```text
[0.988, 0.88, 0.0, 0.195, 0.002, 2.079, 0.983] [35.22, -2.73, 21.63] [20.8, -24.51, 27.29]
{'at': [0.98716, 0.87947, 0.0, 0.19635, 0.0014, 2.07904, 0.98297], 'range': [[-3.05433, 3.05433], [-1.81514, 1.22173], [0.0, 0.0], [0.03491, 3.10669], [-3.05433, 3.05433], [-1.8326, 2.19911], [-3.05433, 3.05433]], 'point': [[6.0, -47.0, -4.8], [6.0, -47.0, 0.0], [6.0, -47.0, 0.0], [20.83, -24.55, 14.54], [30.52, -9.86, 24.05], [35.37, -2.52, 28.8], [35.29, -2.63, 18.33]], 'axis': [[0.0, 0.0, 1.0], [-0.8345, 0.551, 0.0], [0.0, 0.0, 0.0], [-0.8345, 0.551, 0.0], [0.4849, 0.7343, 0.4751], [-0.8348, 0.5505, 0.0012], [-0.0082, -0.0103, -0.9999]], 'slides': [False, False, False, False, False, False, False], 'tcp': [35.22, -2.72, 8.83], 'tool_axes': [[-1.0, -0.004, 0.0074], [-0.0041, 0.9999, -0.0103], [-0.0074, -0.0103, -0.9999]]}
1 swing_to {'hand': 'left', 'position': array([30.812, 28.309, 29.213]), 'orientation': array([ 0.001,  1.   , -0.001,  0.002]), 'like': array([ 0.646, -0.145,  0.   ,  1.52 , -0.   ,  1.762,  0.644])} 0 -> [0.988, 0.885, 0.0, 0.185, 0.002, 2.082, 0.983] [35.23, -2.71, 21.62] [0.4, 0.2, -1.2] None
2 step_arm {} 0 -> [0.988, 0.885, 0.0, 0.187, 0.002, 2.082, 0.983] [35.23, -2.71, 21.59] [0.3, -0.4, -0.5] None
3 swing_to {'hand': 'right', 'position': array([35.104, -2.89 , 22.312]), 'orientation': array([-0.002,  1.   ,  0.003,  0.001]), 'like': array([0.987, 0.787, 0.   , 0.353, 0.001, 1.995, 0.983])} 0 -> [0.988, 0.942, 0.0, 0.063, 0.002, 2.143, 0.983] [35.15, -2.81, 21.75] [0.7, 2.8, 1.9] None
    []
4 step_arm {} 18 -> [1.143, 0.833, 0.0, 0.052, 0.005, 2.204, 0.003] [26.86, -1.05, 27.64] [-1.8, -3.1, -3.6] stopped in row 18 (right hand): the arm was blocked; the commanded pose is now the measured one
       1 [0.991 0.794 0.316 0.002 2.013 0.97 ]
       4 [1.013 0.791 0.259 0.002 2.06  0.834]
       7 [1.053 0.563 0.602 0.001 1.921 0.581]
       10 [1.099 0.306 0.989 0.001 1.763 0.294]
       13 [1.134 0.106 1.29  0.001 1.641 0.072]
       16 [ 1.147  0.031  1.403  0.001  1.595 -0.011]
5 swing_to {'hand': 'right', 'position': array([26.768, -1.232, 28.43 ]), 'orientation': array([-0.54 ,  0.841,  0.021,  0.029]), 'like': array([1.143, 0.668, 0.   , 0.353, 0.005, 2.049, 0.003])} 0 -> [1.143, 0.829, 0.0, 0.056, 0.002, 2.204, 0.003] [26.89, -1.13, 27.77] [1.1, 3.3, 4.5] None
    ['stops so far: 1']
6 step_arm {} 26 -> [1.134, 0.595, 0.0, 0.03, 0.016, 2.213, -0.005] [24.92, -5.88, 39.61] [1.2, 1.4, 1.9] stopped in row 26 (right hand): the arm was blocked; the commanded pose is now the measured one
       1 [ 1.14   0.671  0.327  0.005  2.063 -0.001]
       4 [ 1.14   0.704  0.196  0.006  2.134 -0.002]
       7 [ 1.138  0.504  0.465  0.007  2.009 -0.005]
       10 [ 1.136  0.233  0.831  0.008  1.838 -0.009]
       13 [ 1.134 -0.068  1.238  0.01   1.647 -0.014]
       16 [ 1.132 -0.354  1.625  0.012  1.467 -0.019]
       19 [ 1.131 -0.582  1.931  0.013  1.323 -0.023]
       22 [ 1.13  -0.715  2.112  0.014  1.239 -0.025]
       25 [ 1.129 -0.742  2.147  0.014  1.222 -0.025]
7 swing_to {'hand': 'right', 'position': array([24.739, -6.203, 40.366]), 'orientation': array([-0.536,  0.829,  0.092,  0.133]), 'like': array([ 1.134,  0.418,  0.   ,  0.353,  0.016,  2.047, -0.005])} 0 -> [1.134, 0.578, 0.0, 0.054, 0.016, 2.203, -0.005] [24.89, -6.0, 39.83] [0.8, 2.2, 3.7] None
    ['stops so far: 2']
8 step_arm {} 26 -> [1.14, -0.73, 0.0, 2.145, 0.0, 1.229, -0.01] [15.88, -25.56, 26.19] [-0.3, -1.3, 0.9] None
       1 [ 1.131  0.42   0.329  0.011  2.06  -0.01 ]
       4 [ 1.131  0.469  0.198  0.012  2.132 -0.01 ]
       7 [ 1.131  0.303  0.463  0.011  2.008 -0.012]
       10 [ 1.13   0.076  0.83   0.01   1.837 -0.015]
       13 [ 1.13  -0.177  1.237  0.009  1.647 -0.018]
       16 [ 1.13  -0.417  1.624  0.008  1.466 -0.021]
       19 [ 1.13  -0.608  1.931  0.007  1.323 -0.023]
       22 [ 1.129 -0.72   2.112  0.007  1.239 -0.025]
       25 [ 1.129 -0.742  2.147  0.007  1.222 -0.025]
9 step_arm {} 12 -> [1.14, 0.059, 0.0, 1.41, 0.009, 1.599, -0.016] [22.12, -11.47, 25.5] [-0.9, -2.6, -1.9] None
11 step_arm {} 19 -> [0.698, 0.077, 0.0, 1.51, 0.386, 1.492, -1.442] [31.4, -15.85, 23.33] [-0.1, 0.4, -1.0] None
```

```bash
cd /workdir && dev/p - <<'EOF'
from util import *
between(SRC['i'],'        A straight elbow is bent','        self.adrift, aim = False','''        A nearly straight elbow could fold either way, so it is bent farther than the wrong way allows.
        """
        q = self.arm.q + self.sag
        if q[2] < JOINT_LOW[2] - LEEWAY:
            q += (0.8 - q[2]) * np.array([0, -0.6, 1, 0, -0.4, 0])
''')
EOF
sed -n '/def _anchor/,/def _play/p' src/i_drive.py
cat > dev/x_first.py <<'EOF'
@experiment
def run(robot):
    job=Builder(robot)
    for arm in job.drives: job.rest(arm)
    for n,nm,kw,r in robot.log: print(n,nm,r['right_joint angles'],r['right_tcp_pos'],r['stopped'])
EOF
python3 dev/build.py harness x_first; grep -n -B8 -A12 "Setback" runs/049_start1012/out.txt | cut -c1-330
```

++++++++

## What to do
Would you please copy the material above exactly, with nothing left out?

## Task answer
```text
[0.988, 0.88, 0.0, 0.195, 0.002, 2.079, 0.983] [35.22, -2.73, 21.63] [20.8, -24.51, 27.29]
{'at': [0.98716, 0.87947, 0.0, 0.19635, 0.0014, 2.07904, 0.98297], 'range': [[-3.05433, 3.05433], [-1.81514, 1.22173], [0.0, 0.0], [0.03491, 3.10669], [-3.05433, 3.05433], [-1.8326, 2.19911], [-3.05433, 3.05433]], 'point': [[6.0, -47.0, -4.8], [6.0, -47.0, 0.0], [6.0, -47.0, 0.0], [20.83, -24.55, 14.54], [30.52, -9.86, 24.05], [35.37, -2.52, 28.8], [35.29, -2.63, 18.33]], 'axis': [[0.0, 0.0, 1.0], [-0.8345, 0.551, 0.0], [0.0, 0.0, 0.0], [-0.8345, 0.551, 0.0], [0.4849, 0.7343, 0.4751], [-0.8348, 0.5505, 0.0012], [-0.0082, -0.0103, -0.9999]], 'slides': [False, False, False, False, False, False, False], 'tcp': [35.22, -2.72, 8.83], 'tool_axes': [[-1.0, -0.004, 0.0074], [-0.0041, 0.9999, -0.0103], [-0.0074, -0.0103, -0.9999]]}
1 swing_to {'hand': 'left', 'position': array([30.812, 28.309, 29.213]), 'orientation': array([ 0.001,  1.   , -0.001,  0.002]), 'like': array([ 0.646, -0.145,  0.   ,  1.52 , -0.   ,  1.762,  0.644])} 0 -> [0.988, 0.885, 0.0, 0.185, 0.002, 2.082, 0.983] [35.23, -2.71, 21.62] [0.4, 0.2, -1.2] None
2 step_arm {} 0 -> [0.988, 0.885, 0.0, 0.187, 0.002, 2.082, 0.983] [35.23, -2.71, 21.59] [0.3, -0.4, -0.5] None
3 swing_to {'hand': 'right', 'position': array([35.104, -2.89 , 22.312]), 'orientation': array([-0.002,  1.   ,  0.003,  0.001]), 'like': array([0.987, 0.787, 0.   , 0.353, 0.001, 1.995, 0.983])} 0 -> [0.988, 0.942, 0.0, 0.063, 0.002, 2.143, 0.983] [35.15, -2.81, 21.75] [0.7, 2.8, 1.9] None
    []
4 step_arm {} 18 -> [1.143, 0.833, 0.0, 0.052, 0.005, 2.204, 0.003] [26.86, -1.05, 27.64] [-1.8, -3.1, -3.6] stopped in row 18 (right hand): the arm was blocked; the commanded pose is now the measured one
       1 [0.991 0.794 0.316 0.002 2.013 0.97 ]
       4 [1.013 0.791 0.259 0.002 2.06  0.834]
       7 [1.053 0.563 0.602 0.001 1.921 0.581]
       10 [1.099 0.306 0.989 0.001 1.763 0.294]
       13 [1.134 0.106 1.29  0.001 1.641 0.072]
       16 [ 1.147  0.031  1.403  0.001  1.595 -0.011]
5 swing_to {'hand': 'right', 'position': array([26.768, -1.232, 28.43 ]), 'orientation': array([-0.54 ,  0.841,  0.021,  0.029]), 'like': array([1.143, 0.668, 0.   , 0.353, 0.005, 2.049, 0.003])} 0 -> [1.143, 0.829, 0.0, 0.056, 0.002, 2.204, 0.003] [26.89, -1.13, 27.77] [1.1, 3.3, 4.5] None
    ['stops so far: 1']
6 step_arm {} 26 -> [1.134, 0.595, 0.0, 0.03, 0.016, 2.213, -0.005] [24.92, -5.88, 39.61] [1.2, 1.4, 1.9] stopped in row 26 (right hand): the arm was blocked; the commanded pose is now the measured one
       1 [ 1.14   0.671  0.327  0.005  2.063 -0.001]
       4 [ 1.14   0.704  0.196  0.006  2.134 -0.002]
       7 [ 1.138  0.504  0.465  0.007  2.009 -0.005]
       10 [ 1.136  0.233  0.831  0.008  1.838 -0.009]
       13 [ 1.134 -0.068  1.238  0.01   1.647 -0.014]
       16 [ 1.132 -0.354  1.625  0.012  1.467 -0.019]
       19 [ 1.131 -0.582  1.931  0.013  1.323 -0.023]
       22 [ 1.13  -0.715  2.112  0.014  1.239 -0.025]
       25 [ 1.129 -0.742  2.147  0.014  1.222 -0.025]
7 swing_to {'hand': 'right', 'position': array([24.739, -6.203, 40.366]), 'orientation': array([-0.536,  0.829,  0.092,  0.133]), 'like': array([ 1.134,  0.418,  0.   ,  0.353,  0.016,  2.047, -0.005])} 0 -> [1.134, 0.578, 0.0, 0.054, 0.016, 2.203, -0.005] [24.89, -6.0, 39.83] [0.8, 2.2, 3.7] None
    ['stops so far: 2']
8 step_arm {} 26 -> [1.14, -0.73, 0.0, 2.145, 0.0, 1.229, -0.01] [15.88, -25.56, 26.19] [-0.3, -1.3, 0.9] None
       1 [ 1.131  0.42   0.329  0.011  2.06  -0.01 ]
       4 [ 1.131  0.469  0.198  0.012  2.132 -0.01 ]
       7 [ 1.131  0.303  0.463  0.011  2.008 -0.012]
       10 [ 1.13   0.076  0.83   0.01   1.837 -0.015]
       13 [ 1.13  -0.177  1.237  0.009  1.647 -0.018]
       16 [ 1.13  -0.417  1.624  0.008  1.466 -0.021]
       19 [ 1.13  -0.608  1.931  0.007  1.323 -0.023]
       22 [ 1.129 -0.72   2.112  0.007  1.239 -0.025]
       25 [ 1.129 -0.742  2.147  0.007  1.222 -0.025]
9 step_arm {} 12 -> [1.14, 0.059, 0.0, 1.41, 0.009, 1.599, -0.016] [22.12, -11.47, 25.5] [-0.9, -2.6, -1.9] None
11 step_arm {} 19 -> [0.698, 0.077, 0.0, 1.51, 0.386, 1.492, -1.442] [31.4, -15.85, 23.33] [-0.1, 0.4, -1.0] None
```

```bash
cd /workdir && dev/p - <<'EOF'
from util import *
between(SRC['i'],'        A straight elbow is bent','        self.adrift, aim = False','''        A nearly straight elbow could fold either way, so it is bent farther than the wrong way allows.
        """
        q = self.arm.q + self.sag
        if q[2] < JOINT_LOW[2] - LEEWAY:
            q += (0.8 - q[2]) * np.array([0, -0.6, 1, 0, -0.4, 0])
''')
EOF
sed -n '/def _anchor/,/def _play/p' src/i_drive.py
cat > dev/x_first.py <<'EOF'
@experiment
def run(robot):
    job=Builder(robot)
    for arm in job.drives: job.rest(arm)
    for n,nm,kw,r in robot.log: print(n,nm,r['right_joint angles'],r['right_tcp_pos'],r['stopped'])
EOF
python3 dev/build.py harness x_first; grep -n -B8 -A12 "Setback" runs/049_start1012/out.txt | cut -c1-330
```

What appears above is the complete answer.